La preoccupazione dei consiglieri, anche di maggioranza, è lo squilibrio che l'edificio può portare ad una zona già oggetto di una discreta pressione urbanistica, in un'area che non era edificabile nel precedente PRG, dove un boschetto di Robinie dovrebbe lasciare posto a un condominio di non trascurabili dimensioni. Secondo Lidia Zaffaroni capogruppo di Insieme per Castellanza (che poi comunque ha votato a favore) è singolare la preoccupazione manifestata anche da esponenti del centro destra quando l'assessore regionale Boni (Lega) avrebbe in animo un emendamento alla L.R.12/2005 per consentire proprio ai comuni di destinare aree oggi a parco per l'edilizia.

Prevale però tra i consiglieri la preoccupazione di rispondere in via definitiva a quella che e' considerata una vera e propria emergenza sociale.

E' così con dichiarazioni di indirizzo al sindaco affinchè inserisca in sede di PGT la destinazione dell'area dove sorgono oggi i 'palazzoni' a servizi pubblici (area verde o affini ...), la mozione è passata con l'astensione del solo gruppo Impegno per la Città, forse ancora innamorato di vecchi progetti inattuabili.
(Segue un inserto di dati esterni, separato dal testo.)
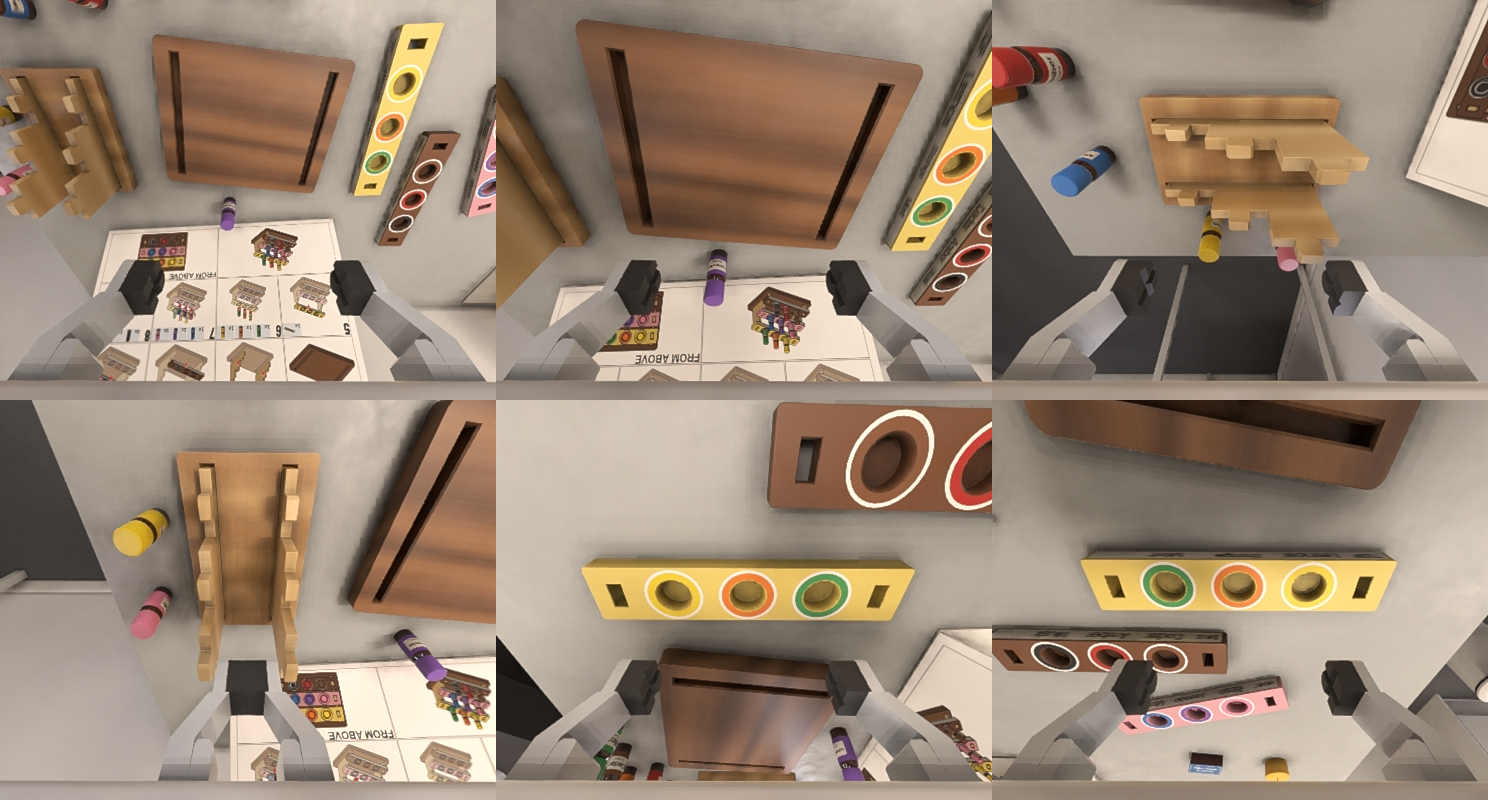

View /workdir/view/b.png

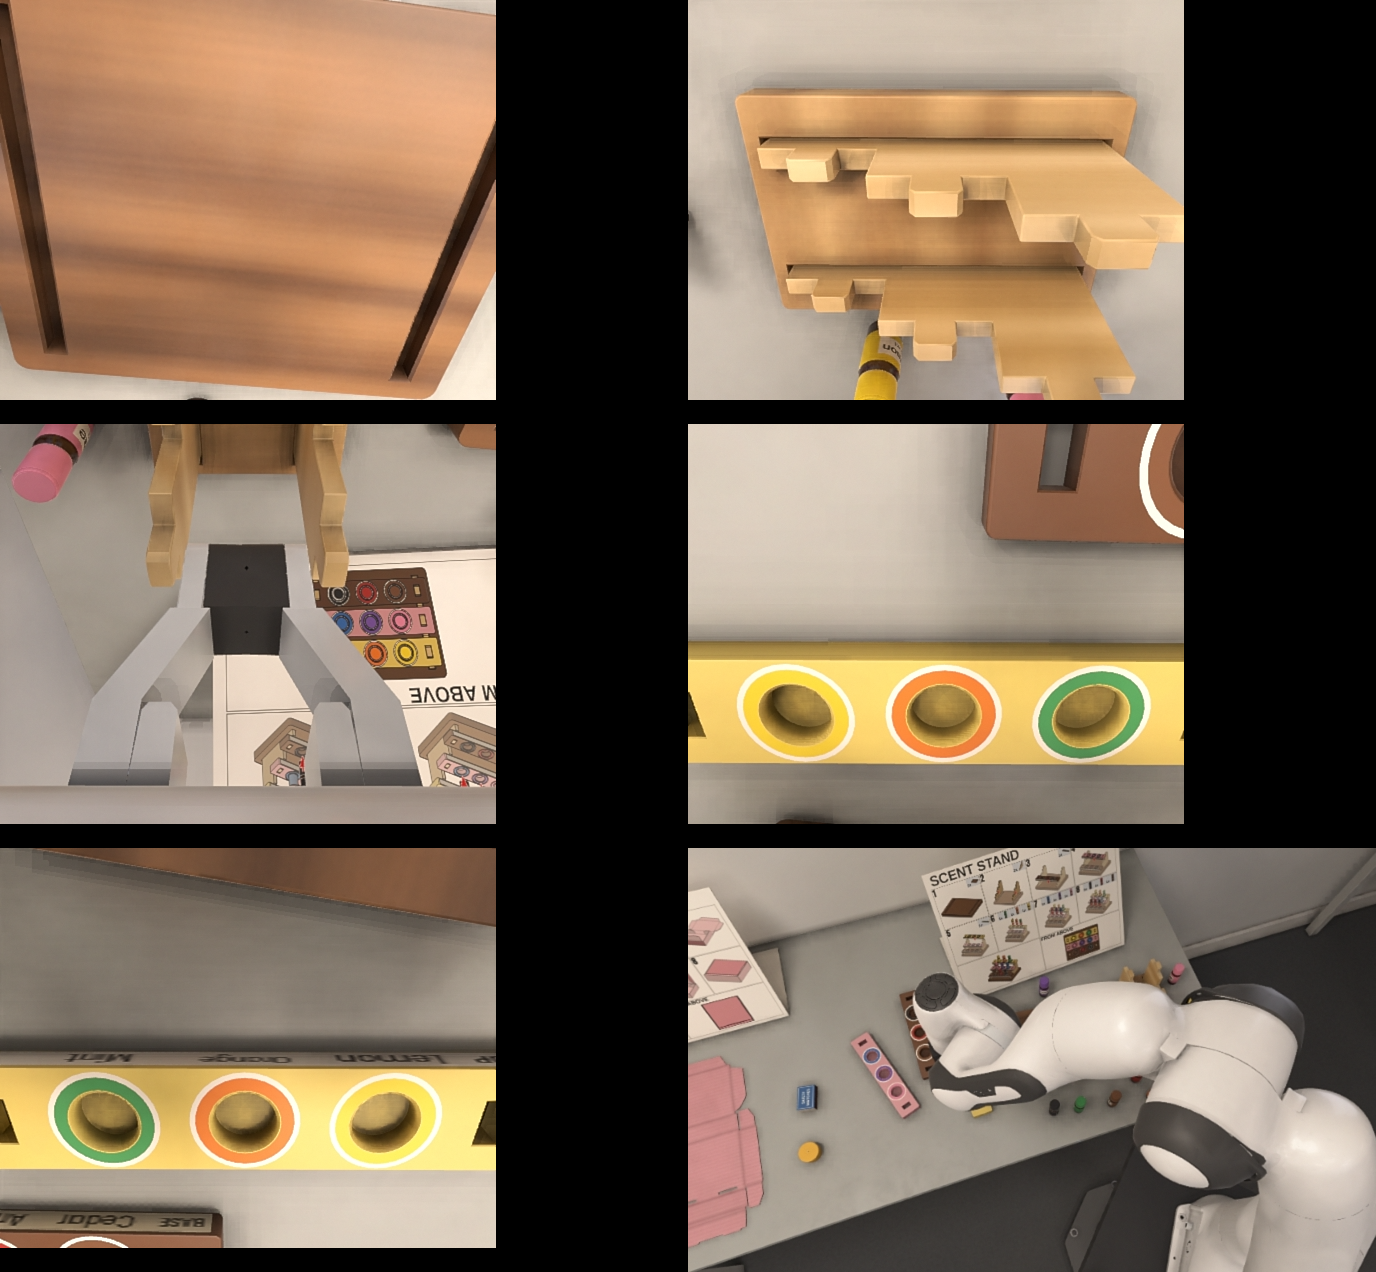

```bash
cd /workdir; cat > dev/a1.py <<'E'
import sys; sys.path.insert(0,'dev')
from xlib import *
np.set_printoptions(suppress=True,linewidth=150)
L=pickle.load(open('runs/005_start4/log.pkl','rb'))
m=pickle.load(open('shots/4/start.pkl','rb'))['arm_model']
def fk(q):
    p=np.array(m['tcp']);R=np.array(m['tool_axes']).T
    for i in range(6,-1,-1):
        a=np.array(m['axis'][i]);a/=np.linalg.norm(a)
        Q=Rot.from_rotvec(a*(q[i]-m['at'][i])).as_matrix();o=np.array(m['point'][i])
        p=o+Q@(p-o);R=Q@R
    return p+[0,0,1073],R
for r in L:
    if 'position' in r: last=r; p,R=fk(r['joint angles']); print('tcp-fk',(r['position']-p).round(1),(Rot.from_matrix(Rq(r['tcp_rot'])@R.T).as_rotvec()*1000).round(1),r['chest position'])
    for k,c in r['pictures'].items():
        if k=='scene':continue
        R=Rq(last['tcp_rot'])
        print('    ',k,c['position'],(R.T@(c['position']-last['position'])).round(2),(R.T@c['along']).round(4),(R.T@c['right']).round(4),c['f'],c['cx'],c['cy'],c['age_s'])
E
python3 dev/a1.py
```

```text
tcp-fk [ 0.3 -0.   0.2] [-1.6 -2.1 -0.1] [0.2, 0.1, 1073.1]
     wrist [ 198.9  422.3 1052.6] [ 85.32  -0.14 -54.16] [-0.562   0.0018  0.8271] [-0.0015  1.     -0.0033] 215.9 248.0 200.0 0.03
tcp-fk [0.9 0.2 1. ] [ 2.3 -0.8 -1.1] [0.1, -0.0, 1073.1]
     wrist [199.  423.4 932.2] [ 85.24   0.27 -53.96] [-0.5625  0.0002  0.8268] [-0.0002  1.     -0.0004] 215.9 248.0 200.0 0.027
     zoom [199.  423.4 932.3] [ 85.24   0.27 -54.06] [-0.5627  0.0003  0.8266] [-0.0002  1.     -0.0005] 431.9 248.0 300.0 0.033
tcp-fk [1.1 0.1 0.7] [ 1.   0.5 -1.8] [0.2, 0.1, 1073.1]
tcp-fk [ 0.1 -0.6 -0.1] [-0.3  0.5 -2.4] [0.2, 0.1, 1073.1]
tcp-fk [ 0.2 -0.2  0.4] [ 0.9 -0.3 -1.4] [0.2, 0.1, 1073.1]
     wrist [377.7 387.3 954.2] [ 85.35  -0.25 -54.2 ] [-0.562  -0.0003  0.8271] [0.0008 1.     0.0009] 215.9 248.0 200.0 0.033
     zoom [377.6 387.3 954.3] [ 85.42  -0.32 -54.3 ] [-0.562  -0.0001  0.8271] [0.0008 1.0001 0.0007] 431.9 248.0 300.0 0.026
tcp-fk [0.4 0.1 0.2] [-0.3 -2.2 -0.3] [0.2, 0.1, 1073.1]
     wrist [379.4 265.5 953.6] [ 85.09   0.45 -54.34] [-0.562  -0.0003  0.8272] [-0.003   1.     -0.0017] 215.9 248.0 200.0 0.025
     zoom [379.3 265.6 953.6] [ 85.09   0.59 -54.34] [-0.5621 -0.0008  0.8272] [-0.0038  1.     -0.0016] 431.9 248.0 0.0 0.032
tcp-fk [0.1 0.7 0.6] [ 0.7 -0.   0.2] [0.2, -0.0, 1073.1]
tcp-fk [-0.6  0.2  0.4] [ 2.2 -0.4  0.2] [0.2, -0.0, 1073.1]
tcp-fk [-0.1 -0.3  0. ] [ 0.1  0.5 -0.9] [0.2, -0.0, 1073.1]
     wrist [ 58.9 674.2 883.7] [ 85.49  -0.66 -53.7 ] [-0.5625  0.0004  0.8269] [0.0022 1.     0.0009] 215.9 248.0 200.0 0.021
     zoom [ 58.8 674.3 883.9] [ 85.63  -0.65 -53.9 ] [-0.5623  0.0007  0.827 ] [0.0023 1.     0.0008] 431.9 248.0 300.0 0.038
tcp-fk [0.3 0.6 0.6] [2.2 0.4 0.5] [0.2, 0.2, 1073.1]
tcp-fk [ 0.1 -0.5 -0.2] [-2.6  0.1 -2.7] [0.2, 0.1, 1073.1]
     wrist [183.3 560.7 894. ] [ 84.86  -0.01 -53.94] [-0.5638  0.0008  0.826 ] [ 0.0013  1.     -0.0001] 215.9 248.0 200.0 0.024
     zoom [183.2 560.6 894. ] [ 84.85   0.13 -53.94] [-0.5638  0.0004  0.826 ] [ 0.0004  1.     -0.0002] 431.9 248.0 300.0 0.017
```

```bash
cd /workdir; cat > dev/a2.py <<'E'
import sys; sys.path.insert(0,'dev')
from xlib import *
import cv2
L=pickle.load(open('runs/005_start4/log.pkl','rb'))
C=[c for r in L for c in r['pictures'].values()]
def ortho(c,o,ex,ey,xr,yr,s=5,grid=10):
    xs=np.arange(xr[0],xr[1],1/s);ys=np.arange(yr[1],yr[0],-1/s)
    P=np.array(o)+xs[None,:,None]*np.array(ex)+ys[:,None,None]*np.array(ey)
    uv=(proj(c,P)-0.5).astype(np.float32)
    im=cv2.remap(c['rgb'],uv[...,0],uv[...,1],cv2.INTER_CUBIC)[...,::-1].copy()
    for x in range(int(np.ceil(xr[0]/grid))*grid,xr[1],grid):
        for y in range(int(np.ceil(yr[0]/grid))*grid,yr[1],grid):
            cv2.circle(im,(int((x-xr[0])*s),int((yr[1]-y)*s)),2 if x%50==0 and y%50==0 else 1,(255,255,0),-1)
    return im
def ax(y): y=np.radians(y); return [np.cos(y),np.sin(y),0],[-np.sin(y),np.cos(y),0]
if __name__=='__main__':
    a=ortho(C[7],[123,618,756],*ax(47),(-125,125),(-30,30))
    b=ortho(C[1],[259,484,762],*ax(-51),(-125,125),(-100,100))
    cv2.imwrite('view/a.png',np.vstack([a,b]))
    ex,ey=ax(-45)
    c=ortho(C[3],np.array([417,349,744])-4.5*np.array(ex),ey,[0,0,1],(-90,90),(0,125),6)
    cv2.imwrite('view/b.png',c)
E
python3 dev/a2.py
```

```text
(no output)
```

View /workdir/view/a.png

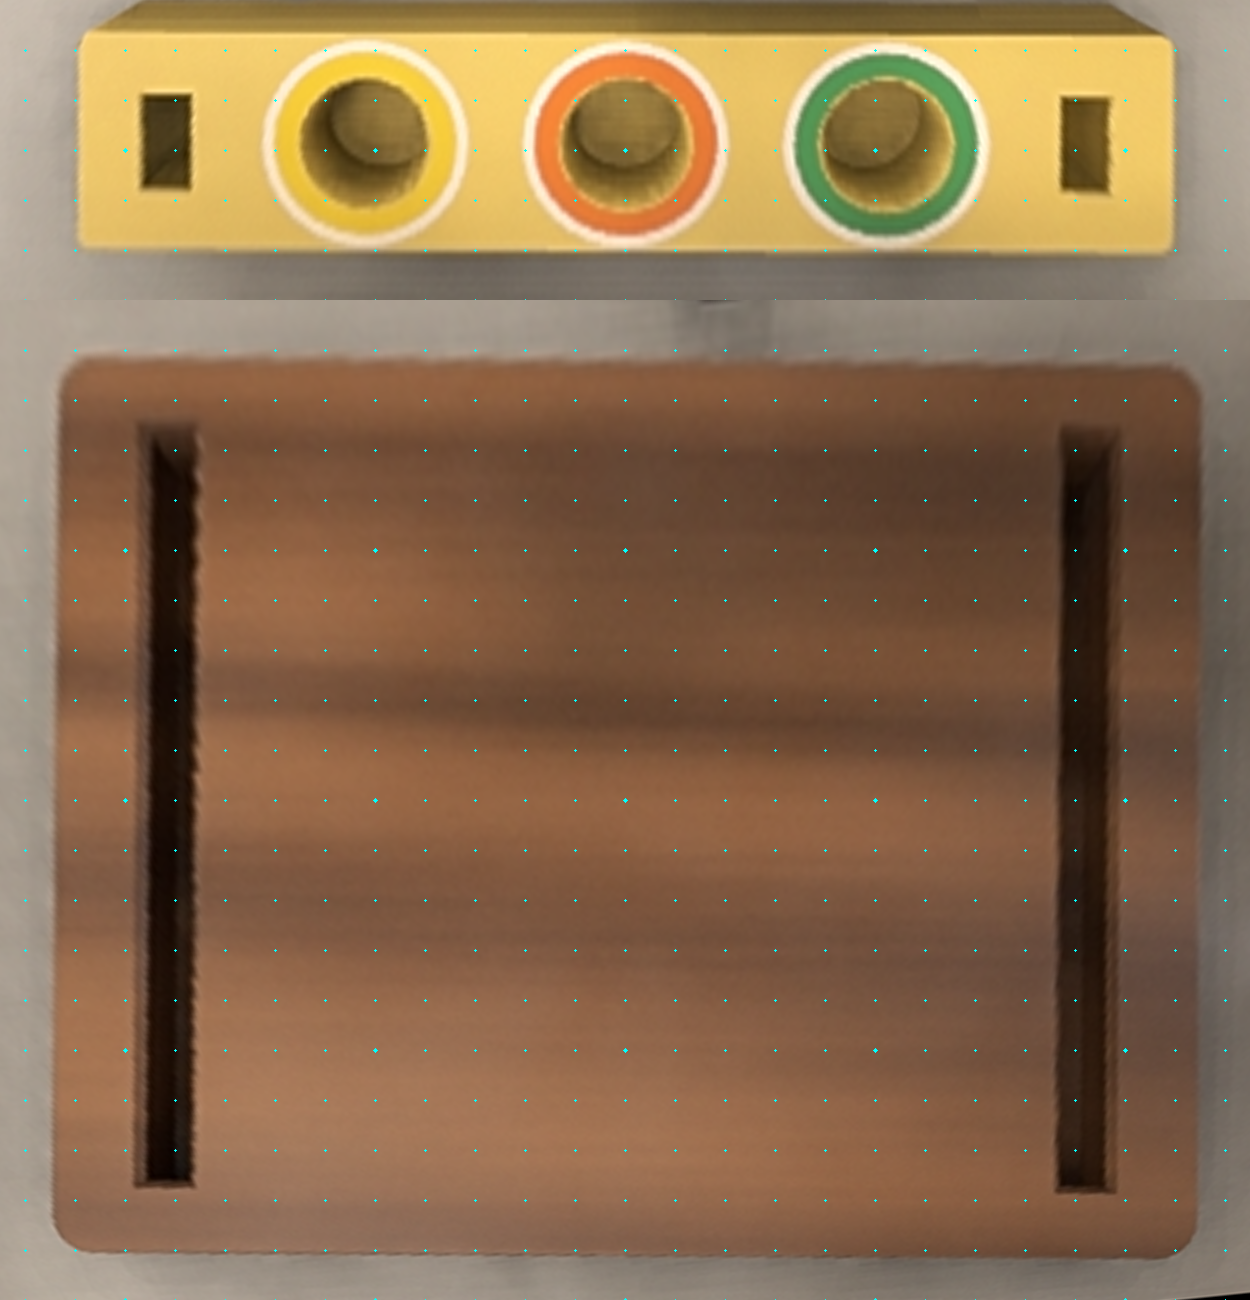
Così il Consiglio ha dato disco verde per far si che nel 2010, sistemate 40 famiglie qui e 20 in Via San Giovanni dove dovrebbe partire un'altro intervento, gli obbrobriosi cimeli degli anni cinquanta (ben visibili da tutti i turisti che vanno a Milano lungo la A8) vengano cancellati per ridare equilibrio a un quartiere che, ormai stretto tra autostrada e ferrovia (ricordiamo a chi se ne fosse dimenticato che la Via Rescalda e la Via Gerenzano sono diventate a fondo cieco), rischia il soffocamento visto anche il regalino da quasi 50.000 metri cubi che sta sorgendo in via Buonarroti (i lavori delle fondazioni sono ormai in fase avanzata).

Una domanda di fondo resta nell'aula: giusto e apprezzabile l'intento, lodevole la capacità di 'portare a casa' 4,6 milioni di Euro ... che progetto c'è per la città? A furia di varianti e piani di intervento mirati il vecchio PRG viene stravolto prima che il nuovo veda la luce: la città cambia ma senza un piano strategico può darsi che l'effetto hinterland abbia il sopravvento prima che ce ne si accorga.